Article | 3 June 2025
Supreme Court decision “CashCom” opens the door for claims against “shadow directors”

In a recent decision, the Swedish Supreme Court has clarified that the provisions of the Swedish Companies Act regarding personal liability for board members can also be applied to de facto representatives who in reality exercise decisive influence over a company.
The ruling has interesting consequences in situations involving so-called “shadow directors”. One consequence is that creditors with claims against companies in bankruptcy may potentially be able to direct their payment claims against more parties than was previously considered possible.
The Swedish Companies Act regulates how limited liability companies are governed. This is done by specifying which company bodies must exist, what duties they have, and what responsibilities are attached to the various roles. According to this basic structure, a company must have a board of directors with one or more members, and the board is responsible for certain tasks. Board members and the managing director may be liable to compensate the company, shareholders, and others for damage they cause in their roles. Corporate governance is thus organized so that specific responsibility is attached to the representative(s) of each company body.
There are situations where representatives of a company choose to arrange the governance in other ways than intended by the Companies Act. One such way is to give other individuals actual responsibility for the company’s organization and management, either instead of or alongside the company’s legal representatives (the board and the managing director). This has at times been to the detriment of creditors when companies have gone bankrupt and the board and managing director have lacked liquidity.

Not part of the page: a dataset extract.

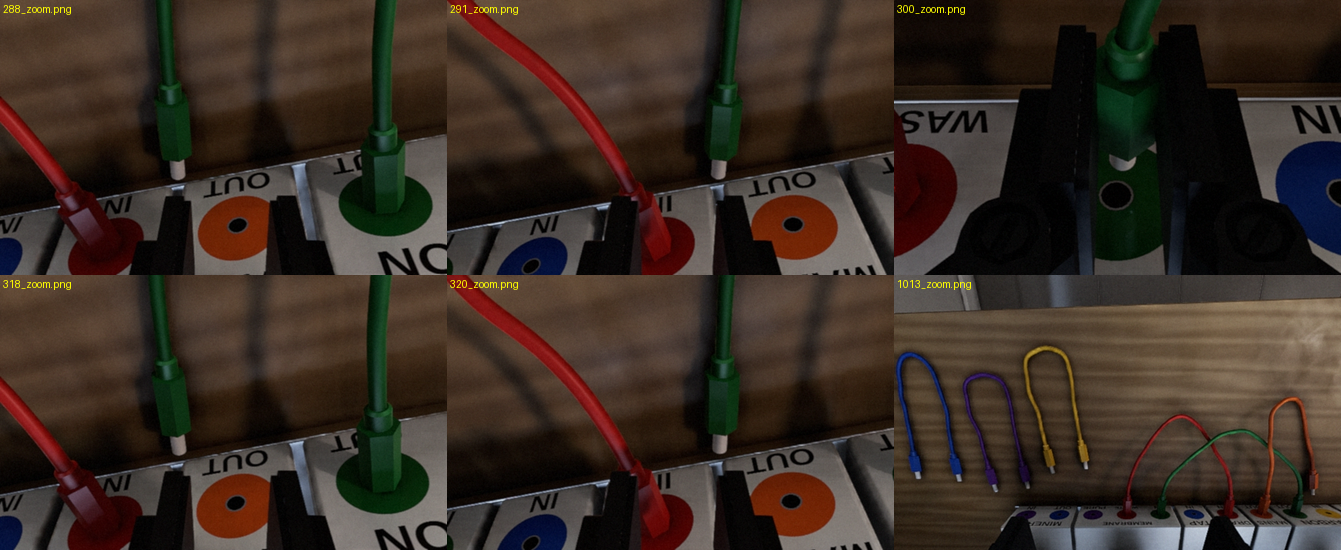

According to the Companies Act, a company must take certain measures in the event of signs of capital deficiency, in order to determine whether the company should be liquidated. One such measure is to prepare and have the company’s auditor review a balance sheet for liquidation purposes. If the board fails to take the required measures, personal liability may arise for the board under Chapter 25, Section 18, first paragraph of the Companies Act. The purpose of this rule is to protect the company’s creditors.
In addition to the liability for board members under the first paragraph of Section 18, personal liability under the second paragraph may arise for anyone who acts on behalf of the company with knowledge of the board’s omission as to its responsibilities. However, liability under the second paragraph is narrower than under the first paragraph. It has previously been unclear whether the liability under the first paragraph could be extended to include persons other than board members, as the statutory text only refers to board members. The Supreme Court has now resolved this uncertainty.
In “CashCom,” the Supreme Court reasons, based on a purposive interpretation of the law, that it is not possible to avoid personal liability under the first paragraph solely on the grounds that one is not a board member. Persons who, in practice, exercise decisive influence over a company’s operations – so-called de facto representatives and sometimes referred to as “shadow directors” – can therefore be held personally liable for the company’s obligations under the first paragraph. One example of such an obligation is personal liability for the company’s financial obligations which arise during a period when the board fails to perform its responsibilities according to the Companies Act, such as preparing a balance sheet to consider the risk of capital deficiency.
The ruling is a welcome clarification of a practically significant situation and is of particular interest to creditors with claims against companies in bankruptcy. It is possible that the decision will also have further implications for the interpretation of other liability provisions in the Companies Act.